Qiu Lanxi comprit soudain pourquoi l'empereur Qinghe était si indulgent envers Yan Qingli. Outre son affection sincère pour elle, c'était aussi grâce à la « grâce salvatrice » de ce couteau.
Yan Qingli lui caressa les cheveux doux et demanda à voix basse : « As-tu eu peur ? »
Qiu Lanxi hésita un instant avant de réaliser que la cicatrice lui rappelait une scène sanglante. Son cœur s'adoucit et elle embrassa Yan Qingli : « Votre Altesse, j'ai été sur le champ de bataille et j'ai vu des choses terribles. Comment pourrais-je avoir peur ? »
Elle soupira doucement : « J'ai le cœur trop brisé pour même y penser. »
Chapitre 36
Qiu Lanxi a menti tant de fois, mais celui-ci était absolument vrai.

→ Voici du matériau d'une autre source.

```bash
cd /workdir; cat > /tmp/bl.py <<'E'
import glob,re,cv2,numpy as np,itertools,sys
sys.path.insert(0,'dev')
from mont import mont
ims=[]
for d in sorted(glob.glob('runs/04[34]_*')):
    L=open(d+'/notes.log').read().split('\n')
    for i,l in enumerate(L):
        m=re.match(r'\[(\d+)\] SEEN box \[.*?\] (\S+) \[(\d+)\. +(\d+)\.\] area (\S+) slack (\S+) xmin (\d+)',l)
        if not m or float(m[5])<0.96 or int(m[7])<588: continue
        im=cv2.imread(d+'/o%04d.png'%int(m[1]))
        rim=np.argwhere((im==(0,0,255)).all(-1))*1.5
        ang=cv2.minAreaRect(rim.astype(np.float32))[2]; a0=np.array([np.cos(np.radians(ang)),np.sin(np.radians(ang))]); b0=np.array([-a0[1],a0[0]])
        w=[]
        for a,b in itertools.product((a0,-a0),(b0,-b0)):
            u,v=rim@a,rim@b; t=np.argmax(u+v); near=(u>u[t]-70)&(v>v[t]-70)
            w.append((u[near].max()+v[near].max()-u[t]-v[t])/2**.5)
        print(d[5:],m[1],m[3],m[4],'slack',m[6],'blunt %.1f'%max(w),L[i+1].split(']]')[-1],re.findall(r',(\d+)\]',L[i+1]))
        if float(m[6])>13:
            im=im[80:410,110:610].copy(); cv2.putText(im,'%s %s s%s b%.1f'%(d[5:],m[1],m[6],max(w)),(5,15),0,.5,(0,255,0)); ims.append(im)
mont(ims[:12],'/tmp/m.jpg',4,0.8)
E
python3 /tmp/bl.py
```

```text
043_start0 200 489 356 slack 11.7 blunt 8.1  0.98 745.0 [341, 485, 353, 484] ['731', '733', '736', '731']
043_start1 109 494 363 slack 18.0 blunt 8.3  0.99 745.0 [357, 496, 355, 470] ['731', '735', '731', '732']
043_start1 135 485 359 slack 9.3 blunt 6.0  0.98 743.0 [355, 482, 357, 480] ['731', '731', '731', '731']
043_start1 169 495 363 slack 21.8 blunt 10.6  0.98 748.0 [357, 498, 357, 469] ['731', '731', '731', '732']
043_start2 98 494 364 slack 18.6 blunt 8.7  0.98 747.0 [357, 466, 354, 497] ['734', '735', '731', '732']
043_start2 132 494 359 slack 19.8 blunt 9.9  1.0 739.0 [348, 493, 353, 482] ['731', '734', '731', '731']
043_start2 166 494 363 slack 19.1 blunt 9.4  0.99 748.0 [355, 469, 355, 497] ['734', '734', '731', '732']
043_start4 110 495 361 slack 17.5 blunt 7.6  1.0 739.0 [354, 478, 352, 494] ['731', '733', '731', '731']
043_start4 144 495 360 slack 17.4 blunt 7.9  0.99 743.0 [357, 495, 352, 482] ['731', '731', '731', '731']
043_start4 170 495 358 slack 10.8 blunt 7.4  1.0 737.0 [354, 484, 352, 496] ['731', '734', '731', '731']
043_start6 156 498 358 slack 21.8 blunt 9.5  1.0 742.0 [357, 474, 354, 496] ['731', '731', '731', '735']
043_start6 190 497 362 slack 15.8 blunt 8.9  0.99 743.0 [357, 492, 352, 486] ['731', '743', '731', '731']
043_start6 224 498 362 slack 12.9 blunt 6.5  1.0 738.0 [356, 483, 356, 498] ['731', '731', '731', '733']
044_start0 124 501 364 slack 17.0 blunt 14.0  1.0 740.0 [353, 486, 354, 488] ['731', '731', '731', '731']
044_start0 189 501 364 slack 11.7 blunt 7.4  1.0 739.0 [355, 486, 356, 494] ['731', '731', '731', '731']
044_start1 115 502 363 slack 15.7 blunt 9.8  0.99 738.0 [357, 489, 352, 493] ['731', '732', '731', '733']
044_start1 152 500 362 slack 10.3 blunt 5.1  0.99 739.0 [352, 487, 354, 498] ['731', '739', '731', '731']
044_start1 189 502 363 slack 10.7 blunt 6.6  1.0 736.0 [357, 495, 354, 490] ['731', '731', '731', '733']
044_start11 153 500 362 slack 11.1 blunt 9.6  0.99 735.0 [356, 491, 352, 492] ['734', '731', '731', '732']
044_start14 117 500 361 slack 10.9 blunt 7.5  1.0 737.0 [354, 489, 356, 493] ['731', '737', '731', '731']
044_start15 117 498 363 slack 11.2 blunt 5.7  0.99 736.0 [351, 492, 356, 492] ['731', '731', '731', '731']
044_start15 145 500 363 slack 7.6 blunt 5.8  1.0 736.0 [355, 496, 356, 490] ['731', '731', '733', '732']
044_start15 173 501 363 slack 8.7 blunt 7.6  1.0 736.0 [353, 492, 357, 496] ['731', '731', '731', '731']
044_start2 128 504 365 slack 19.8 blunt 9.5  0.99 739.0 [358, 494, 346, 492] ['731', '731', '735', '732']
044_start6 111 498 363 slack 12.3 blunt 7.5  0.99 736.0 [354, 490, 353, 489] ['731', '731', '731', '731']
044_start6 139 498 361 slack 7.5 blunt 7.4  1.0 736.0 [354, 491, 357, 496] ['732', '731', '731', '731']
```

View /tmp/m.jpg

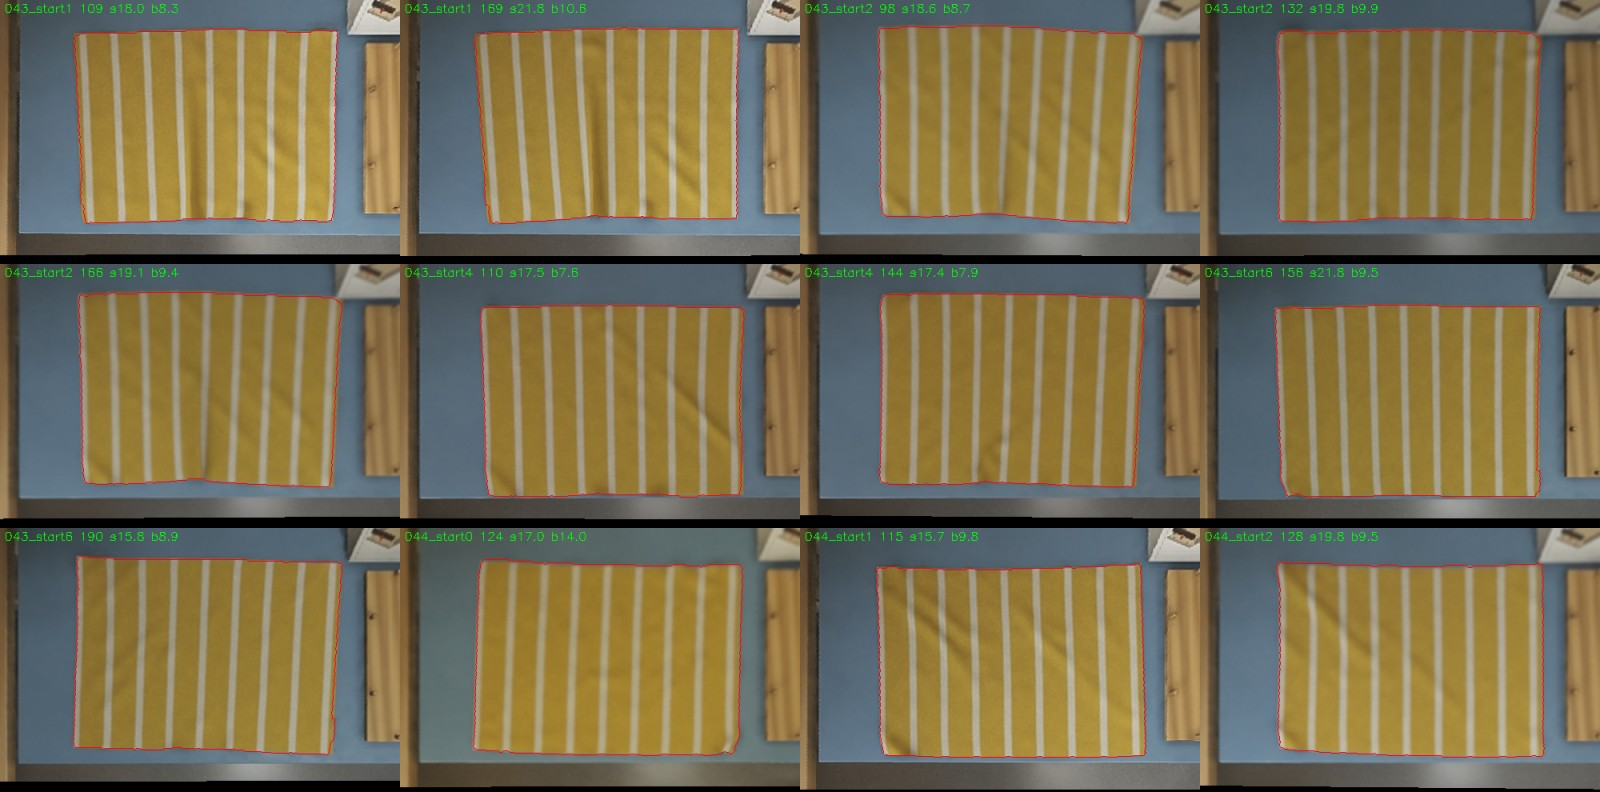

Elle se souvenait que Yan Qingli était encore toute jeune lorsque l'empereur Qinghe monta sur le trône, à peine plus de dix ans. Même si elle était précoce, elle n'avait sans doute pas réfléchi autant lorsqu'elle avait protégé l'empereur Qinghe du couteau.
Même aujourd'hui, les cicatrices sont encore terrifiantes à regarder ; elle a du mal à imaginer comment Yan Qingli a pu les endurer par le passé.
Pour Qiu Lanxi, c'était impensable. Bien que ses parents fussent tous deux des adeptes du don de soi, elle n'y avait jamais été sensible depuis son enfance. Jamais elle ne serait prête à donner sa vie pour autrui.
Mais pour une raison inconnue, elle semblait toujours côtoyer des personnes qui étaient son exact opposé. Peut-être était-ce dû à ses parents. Dès son plus jeune âge, le cercle social de Qiu Lanxi était principalement composé de ce genre de personnes. Qu'ils soient bons ou mauvais élèves, presque tous étaient de ceux qui pouvaient agacer les adultes même en temps normal, mais qui savaient aussi mettre les autres à l'aise et les rendre fiers dans les moments importants.